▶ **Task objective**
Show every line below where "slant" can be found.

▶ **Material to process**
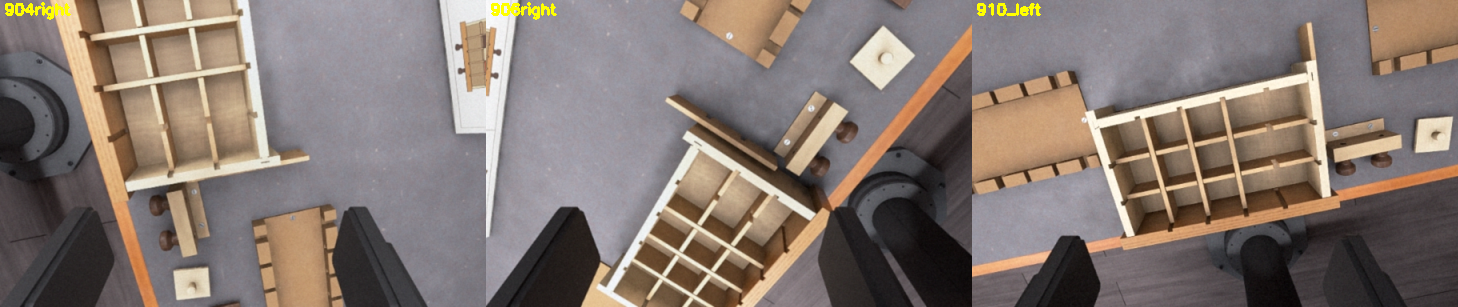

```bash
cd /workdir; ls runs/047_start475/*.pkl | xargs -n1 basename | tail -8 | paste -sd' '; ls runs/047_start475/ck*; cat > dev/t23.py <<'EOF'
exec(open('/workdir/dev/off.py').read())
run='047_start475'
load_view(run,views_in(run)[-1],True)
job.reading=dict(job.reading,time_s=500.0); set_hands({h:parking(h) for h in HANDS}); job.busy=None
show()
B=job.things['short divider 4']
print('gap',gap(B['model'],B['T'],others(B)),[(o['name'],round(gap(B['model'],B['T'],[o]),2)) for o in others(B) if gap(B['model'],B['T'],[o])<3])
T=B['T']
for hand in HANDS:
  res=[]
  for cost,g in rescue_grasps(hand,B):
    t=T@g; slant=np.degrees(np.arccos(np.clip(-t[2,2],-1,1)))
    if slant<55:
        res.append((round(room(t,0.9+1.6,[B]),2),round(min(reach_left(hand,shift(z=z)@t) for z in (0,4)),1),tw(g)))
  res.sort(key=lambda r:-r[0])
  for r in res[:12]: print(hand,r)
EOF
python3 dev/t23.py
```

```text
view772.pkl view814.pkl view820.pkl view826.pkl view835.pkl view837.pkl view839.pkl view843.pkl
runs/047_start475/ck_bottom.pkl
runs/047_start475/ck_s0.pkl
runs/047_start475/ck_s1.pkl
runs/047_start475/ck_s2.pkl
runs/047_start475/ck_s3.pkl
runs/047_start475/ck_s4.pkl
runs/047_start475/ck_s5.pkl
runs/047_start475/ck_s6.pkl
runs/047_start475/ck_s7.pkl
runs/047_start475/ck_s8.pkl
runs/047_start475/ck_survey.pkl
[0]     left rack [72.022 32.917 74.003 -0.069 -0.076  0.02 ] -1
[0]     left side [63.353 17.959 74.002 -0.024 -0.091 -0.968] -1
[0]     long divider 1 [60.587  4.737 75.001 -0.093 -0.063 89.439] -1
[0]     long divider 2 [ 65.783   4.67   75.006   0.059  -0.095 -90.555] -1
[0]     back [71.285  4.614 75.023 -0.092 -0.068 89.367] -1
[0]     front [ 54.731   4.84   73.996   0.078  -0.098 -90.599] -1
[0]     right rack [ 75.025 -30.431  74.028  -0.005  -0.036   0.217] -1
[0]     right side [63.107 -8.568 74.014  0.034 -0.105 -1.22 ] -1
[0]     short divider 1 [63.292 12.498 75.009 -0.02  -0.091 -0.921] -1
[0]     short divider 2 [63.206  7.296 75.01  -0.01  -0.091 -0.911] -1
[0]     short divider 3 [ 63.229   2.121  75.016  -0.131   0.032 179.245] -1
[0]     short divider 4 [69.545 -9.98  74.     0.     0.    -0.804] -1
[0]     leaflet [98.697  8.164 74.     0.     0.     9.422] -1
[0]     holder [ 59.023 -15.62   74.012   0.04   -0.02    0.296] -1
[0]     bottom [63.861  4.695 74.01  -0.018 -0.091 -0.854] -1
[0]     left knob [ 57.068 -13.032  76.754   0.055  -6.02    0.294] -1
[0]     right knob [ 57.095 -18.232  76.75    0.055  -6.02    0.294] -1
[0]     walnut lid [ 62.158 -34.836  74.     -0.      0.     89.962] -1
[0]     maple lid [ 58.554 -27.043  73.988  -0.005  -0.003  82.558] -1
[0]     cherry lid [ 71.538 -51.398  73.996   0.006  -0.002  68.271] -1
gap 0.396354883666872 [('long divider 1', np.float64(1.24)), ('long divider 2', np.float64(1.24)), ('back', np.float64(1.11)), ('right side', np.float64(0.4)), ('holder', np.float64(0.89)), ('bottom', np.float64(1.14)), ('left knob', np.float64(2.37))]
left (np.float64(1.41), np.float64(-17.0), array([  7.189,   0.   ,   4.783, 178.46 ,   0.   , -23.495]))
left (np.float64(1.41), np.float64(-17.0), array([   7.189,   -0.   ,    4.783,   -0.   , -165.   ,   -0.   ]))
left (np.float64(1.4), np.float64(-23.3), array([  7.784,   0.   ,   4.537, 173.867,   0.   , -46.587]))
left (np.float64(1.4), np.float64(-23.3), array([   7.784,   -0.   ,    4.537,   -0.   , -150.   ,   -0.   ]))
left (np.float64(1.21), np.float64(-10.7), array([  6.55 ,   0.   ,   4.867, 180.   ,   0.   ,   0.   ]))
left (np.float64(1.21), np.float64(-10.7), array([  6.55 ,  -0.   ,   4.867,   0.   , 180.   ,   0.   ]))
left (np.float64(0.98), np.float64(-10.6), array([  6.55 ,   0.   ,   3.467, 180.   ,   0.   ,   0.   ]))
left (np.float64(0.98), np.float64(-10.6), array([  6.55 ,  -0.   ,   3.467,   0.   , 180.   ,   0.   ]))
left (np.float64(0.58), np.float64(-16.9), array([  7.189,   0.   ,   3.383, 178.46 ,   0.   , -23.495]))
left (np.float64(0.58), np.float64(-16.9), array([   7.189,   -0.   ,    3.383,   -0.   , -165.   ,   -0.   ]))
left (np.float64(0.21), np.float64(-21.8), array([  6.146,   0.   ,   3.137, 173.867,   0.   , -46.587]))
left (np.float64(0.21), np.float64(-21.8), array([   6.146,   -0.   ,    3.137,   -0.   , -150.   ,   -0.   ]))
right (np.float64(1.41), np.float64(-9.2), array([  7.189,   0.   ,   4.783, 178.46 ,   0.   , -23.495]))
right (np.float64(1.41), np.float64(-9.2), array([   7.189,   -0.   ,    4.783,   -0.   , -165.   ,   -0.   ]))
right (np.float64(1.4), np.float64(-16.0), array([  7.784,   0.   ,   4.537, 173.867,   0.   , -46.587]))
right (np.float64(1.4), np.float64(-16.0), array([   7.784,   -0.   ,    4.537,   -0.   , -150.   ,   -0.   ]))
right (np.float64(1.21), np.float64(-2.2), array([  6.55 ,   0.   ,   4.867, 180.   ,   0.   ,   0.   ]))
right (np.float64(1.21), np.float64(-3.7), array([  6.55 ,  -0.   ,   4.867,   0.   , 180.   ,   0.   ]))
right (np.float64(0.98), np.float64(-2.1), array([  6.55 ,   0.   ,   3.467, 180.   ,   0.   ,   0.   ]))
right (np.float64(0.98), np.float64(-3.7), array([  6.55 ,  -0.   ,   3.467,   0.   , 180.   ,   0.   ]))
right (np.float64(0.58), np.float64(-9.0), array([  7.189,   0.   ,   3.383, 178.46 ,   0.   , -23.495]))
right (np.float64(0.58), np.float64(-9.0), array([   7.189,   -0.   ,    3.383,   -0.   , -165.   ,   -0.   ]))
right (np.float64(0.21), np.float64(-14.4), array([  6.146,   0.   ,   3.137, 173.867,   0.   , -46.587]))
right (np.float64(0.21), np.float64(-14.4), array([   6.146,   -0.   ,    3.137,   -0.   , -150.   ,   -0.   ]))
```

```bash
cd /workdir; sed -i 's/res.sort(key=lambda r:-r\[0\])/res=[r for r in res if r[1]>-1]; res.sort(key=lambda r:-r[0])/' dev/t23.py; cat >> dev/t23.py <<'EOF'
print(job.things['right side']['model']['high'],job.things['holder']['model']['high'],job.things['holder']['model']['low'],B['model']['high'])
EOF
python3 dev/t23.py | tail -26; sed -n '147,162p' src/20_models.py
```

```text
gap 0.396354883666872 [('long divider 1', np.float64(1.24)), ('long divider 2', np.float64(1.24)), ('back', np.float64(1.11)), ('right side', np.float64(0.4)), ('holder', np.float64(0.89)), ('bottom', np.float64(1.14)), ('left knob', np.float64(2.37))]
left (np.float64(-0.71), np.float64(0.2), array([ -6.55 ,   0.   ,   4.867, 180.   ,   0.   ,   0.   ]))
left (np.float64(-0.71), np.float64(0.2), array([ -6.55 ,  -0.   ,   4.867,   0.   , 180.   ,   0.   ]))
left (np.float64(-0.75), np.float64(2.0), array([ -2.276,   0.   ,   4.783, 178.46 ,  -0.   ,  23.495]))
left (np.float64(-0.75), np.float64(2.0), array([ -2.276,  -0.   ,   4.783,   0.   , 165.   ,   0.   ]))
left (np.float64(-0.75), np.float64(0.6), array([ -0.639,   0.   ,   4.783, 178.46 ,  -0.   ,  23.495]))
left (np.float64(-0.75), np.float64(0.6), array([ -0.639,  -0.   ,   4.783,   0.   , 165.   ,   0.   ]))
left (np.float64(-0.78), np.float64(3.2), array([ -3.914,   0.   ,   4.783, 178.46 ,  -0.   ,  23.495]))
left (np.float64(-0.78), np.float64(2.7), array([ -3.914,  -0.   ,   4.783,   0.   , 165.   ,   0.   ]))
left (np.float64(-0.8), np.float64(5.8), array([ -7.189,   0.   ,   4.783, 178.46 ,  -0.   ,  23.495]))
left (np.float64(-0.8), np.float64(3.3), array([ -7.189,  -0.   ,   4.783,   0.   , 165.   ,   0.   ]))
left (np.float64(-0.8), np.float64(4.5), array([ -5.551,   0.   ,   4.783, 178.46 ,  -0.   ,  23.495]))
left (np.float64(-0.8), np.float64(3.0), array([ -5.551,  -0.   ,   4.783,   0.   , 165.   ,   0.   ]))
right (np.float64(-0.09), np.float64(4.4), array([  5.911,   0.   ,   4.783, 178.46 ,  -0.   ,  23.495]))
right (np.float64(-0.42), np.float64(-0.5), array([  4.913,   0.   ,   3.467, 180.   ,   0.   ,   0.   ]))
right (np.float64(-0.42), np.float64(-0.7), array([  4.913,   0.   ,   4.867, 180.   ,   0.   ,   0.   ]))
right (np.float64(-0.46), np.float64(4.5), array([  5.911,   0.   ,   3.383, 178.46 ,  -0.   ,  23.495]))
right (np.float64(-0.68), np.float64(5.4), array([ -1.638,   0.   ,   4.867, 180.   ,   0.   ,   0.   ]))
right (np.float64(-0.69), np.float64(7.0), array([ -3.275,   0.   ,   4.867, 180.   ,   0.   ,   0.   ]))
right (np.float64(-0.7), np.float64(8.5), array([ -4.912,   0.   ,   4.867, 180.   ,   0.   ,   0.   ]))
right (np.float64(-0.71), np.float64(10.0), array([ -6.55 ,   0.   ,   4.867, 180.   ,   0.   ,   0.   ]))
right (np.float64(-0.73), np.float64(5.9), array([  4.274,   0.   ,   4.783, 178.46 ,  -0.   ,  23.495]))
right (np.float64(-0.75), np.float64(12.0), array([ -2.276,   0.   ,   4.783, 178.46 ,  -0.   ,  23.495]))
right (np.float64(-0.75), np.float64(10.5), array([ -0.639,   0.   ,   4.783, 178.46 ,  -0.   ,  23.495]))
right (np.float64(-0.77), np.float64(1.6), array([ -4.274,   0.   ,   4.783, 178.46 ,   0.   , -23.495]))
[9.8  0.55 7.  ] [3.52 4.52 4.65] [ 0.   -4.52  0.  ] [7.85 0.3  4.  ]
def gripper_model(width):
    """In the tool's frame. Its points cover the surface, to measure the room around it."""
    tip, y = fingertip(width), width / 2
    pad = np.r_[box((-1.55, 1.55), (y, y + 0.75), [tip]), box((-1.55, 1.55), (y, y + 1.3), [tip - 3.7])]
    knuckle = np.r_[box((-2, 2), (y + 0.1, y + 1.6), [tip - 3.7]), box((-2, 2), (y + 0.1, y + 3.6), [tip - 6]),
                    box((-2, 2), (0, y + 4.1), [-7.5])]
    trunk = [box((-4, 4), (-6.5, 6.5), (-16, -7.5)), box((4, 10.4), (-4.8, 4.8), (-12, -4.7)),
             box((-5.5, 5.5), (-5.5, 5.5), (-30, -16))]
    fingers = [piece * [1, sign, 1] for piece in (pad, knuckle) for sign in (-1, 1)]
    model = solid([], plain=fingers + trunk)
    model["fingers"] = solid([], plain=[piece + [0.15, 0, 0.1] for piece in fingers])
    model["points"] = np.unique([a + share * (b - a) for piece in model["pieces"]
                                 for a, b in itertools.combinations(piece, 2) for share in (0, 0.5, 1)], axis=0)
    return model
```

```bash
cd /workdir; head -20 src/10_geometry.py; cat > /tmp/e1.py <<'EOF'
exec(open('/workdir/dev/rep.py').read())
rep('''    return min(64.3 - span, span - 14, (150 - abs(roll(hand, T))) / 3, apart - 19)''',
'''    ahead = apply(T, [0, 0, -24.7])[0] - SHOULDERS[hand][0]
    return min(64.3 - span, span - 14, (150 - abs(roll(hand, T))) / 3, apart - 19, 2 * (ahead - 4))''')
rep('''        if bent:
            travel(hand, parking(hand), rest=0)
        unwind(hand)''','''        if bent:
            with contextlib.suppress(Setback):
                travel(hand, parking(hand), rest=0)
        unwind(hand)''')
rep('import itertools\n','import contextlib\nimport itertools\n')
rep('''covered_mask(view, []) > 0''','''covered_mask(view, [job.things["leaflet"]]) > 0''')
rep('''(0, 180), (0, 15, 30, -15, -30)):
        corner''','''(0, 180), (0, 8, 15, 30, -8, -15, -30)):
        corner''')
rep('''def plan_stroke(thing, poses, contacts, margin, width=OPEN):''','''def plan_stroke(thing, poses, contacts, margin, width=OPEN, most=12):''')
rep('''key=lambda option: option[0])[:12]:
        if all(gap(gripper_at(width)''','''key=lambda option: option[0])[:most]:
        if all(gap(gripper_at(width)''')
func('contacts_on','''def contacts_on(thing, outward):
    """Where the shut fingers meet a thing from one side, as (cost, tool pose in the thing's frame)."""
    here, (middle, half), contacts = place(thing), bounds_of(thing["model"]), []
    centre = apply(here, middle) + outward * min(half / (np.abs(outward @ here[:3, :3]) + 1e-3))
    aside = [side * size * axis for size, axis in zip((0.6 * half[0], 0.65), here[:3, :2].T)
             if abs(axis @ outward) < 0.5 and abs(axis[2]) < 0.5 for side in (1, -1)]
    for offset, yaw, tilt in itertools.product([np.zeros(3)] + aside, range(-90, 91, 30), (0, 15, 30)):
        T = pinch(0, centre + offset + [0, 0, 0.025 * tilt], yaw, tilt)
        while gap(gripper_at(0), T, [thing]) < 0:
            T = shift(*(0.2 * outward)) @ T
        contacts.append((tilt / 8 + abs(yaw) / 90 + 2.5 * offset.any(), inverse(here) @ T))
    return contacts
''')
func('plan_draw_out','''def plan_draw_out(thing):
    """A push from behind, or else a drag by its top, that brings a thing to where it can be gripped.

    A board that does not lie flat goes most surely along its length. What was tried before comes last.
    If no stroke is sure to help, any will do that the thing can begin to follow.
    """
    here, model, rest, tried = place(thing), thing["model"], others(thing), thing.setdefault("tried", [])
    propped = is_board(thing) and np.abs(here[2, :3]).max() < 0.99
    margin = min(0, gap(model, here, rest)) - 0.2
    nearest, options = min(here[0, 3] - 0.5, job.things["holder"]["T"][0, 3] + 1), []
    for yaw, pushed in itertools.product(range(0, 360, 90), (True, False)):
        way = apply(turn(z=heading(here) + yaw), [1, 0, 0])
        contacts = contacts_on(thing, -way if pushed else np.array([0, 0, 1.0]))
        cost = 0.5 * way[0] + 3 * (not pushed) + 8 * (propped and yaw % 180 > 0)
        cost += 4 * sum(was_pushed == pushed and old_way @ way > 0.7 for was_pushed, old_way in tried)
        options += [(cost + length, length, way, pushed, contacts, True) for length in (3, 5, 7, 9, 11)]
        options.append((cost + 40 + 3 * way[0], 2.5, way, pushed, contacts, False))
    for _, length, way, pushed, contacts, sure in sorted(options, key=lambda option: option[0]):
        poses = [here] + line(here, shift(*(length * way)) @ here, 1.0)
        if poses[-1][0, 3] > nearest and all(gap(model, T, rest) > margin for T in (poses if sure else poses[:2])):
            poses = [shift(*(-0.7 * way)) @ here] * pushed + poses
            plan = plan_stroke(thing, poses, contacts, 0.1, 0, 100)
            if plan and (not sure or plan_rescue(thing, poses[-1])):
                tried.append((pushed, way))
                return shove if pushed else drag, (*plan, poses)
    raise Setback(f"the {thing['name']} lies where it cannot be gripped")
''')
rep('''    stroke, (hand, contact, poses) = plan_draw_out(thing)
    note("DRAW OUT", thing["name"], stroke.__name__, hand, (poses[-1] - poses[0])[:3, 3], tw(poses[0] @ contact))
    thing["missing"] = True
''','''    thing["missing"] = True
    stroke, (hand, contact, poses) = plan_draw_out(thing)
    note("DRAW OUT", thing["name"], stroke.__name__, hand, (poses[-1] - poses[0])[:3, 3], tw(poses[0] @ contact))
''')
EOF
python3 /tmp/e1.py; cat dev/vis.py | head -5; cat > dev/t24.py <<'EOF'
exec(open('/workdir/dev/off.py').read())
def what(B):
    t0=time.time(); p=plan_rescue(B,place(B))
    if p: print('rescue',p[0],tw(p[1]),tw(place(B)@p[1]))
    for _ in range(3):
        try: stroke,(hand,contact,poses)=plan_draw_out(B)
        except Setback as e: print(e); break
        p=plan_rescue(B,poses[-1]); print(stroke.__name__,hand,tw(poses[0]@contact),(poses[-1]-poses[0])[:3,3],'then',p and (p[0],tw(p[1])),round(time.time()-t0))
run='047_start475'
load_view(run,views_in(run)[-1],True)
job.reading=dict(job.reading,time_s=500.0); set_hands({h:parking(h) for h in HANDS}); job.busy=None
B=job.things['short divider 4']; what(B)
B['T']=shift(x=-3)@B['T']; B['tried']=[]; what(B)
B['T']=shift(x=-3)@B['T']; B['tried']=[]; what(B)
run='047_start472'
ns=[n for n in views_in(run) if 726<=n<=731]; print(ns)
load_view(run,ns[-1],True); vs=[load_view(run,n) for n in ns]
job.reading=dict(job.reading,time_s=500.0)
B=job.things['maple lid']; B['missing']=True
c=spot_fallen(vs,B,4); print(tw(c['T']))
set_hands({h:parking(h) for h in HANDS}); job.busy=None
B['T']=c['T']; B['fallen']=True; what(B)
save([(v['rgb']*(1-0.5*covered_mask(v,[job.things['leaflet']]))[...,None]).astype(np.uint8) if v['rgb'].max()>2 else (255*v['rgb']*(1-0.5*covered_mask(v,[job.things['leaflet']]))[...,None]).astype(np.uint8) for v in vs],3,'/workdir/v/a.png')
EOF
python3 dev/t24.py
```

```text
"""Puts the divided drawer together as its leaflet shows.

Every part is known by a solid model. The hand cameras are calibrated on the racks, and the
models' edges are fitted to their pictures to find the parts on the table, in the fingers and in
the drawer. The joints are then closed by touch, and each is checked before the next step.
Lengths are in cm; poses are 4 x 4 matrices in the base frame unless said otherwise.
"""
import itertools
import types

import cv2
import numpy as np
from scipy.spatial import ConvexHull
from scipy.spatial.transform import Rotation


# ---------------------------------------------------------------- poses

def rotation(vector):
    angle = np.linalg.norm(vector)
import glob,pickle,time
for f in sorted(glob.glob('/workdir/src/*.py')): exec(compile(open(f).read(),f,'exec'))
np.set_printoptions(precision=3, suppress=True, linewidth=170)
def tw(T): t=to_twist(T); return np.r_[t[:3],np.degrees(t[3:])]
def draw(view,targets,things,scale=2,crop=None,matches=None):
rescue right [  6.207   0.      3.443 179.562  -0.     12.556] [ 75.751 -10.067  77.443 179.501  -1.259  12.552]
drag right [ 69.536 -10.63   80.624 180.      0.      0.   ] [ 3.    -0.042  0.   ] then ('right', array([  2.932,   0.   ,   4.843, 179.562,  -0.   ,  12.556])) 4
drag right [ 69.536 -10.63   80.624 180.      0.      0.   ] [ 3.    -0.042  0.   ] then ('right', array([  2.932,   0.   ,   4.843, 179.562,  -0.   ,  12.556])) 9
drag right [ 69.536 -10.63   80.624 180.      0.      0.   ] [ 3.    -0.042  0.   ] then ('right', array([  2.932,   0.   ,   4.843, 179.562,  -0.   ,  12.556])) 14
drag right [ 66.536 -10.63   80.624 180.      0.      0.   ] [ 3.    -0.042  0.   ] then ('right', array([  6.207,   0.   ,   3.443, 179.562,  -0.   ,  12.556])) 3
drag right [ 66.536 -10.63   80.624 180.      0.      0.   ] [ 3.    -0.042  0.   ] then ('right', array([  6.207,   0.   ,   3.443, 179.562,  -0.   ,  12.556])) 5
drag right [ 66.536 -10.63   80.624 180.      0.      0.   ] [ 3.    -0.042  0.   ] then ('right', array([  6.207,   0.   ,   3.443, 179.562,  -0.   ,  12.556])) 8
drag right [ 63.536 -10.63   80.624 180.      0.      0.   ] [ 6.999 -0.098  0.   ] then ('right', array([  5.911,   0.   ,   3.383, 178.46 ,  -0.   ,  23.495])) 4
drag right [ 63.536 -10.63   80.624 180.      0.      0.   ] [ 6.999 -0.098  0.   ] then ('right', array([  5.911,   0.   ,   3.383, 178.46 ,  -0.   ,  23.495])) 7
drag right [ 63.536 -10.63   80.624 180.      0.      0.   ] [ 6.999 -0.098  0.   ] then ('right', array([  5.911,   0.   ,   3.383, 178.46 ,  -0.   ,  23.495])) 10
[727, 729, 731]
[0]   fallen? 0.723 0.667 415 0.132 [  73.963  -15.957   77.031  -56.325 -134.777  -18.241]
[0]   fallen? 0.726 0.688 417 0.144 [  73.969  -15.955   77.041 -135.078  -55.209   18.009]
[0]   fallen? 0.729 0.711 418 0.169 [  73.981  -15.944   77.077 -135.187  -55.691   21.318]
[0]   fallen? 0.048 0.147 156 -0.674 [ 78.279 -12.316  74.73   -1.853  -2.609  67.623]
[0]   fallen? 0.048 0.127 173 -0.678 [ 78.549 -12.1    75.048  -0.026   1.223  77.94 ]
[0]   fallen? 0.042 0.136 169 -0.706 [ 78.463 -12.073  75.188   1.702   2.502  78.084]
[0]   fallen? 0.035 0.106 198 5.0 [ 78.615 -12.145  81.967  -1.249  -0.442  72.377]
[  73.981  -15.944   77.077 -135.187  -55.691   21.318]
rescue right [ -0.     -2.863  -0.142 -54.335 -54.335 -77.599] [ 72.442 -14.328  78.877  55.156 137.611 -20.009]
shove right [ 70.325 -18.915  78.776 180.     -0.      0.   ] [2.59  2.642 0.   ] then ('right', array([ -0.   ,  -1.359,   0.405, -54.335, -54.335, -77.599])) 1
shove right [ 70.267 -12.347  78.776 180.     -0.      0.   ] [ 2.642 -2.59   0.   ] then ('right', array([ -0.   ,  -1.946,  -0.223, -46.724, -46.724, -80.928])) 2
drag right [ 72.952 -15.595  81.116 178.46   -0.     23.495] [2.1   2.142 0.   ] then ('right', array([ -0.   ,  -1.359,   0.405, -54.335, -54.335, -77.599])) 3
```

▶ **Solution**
    t=T@g; slant=np.degrees(np.arccos(np.clip(-t[2,2],-1,1)))
    if slant<55:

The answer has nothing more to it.